Ooty’s Paris Connection

(Around the middle of the 1800 Ooty was so popular that it attracted people from most of the European countries. They came for missionary work, for research, for business and trade or for rest and leisure. Here are some interesting Paris links to Ooty)

Around 1850s, Ooty was a happening town. Fashionable ladies formed the high society of the town. Dance and merry making went on into the small hours of the day. The demand for hi-fashion attracted Monsieur Julien Etienne to come from Paris, in 1859, and open a tailoring and millinery establishment, the latter being under the management of his wife. He is believed to have had his shop near Shoram Palace and was very expensive.  Later he built the house called Montauban, and carried on business there. Montauban is a missionary guest house now on the right side of the road leading to Rose Garden.

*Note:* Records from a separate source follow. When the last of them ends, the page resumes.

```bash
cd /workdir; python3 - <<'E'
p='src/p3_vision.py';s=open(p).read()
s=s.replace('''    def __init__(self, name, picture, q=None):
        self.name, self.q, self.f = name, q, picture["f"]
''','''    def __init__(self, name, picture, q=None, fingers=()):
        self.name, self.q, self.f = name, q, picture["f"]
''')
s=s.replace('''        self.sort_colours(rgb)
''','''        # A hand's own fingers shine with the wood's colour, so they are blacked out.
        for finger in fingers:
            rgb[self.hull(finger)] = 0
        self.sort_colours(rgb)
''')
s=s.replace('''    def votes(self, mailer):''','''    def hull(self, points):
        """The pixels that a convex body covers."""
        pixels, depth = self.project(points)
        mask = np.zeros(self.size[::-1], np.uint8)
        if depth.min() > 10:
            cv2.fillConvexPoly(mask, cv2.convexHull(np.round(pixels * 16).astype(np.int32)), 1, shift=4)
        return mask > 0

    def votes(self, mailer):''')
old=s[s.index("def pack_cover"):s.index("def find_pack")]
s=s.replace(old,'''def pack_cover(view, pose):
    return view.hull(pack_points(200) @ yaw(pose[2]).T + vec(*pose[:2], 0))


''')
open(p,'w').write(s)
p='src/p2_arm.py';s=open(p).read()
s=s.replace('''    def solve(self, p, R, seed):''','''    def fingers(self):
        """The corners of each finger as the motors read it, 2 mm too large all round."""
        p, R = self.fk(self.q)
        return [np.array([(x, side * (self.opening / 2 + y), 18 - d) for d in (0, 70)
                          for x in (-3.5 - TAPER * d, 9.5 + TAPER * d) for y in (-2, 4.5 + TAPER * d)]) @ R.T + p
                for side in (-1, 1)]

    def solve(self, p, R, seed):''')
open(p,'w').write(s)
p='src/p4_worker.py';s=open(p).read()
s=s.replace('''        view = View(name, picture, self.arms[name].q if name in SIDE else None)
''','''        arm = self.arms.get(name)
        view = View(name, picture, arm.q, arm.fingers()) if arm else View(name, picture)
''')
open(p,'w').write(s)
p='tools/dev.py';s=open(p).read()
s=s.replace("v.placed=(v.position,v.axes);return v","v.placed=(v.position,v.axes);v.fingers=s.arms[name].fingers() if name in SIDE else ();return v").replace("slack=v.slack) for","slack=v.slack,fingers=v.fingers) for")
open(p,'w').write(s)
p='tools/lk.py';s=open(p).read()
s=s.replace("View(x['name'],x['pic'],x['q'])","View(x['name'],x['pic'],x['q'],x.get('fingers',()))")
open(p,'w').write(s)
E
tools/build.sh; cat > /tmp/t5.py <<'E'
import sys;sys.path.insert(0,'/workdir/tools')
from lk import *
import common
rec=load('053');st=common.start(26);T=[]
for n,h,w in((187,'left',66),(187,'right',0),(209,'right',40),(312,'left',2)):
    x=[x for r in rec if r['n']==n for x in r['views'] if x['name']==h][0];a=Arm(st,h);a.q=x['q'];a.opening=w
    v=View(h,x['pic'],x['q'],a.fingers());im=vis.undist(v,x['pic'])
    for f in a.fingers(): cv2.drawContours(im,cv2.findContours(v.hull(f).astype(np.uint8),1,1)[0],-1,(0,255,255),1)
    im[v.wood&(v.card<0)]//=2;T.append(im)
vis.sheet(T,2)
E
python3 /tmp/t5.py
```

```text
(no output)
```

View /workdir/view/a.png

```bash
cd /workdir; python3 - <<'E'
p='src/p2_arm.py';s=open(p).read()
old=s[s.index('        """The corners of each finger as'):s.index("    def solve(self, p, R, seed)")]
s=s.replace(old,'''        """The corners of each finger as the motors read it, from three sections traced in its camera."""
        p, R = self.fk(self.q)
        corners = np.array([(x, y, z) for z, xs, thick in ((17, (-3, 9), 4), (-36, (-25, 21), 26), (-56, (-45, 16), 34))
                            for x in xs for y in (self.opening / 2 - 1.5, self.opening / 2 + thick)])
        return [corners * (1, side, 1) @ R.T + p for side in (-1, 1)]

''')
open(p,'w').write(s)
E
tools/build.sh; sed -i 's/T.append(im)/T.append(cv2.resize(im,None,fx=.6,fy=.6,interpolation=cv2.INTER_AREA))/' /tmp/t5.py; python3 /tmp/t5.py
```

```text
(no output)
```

Etienne is said to have been an excellent tailor and died in 1868. The grateful  people of the town  named the longest and one of busiest roads in Ooty after him. Etienne, his wife Virginia Anne and their three sons are buried in St. Stephen’s church.

Millicent Pilkington ( 1872– 1960) travelled from Lancashire to India in 1893 and stayed four months in Ooty. Pilkington was the daughter of Thomas Pilkington, son of William Pilkington, one of the founders of the hugely successful Pilkington glass works at St Helens on Merseyside.

Pilkington  went out to India as part of what was called the ‘fishing fleet’: wealthy young women travelling to India in search of a husband from among the very well-off single young men that worked in the country. She didn’t find a husband on this trip, but did keep a very beautifully illustrated account of her travels. The album goes on to describe her time in very high Indian society, attending balls, parties, plays and other social events. She travels around a little, starting at Ootacamund and going to Wellington.

While at Ooty she stayed at Hotel de Paris and sent a  post card from there with a picture of the garden outside the hotel. To the best of my knowledge I cannot make out where was this hotel. Suggestions are welcome.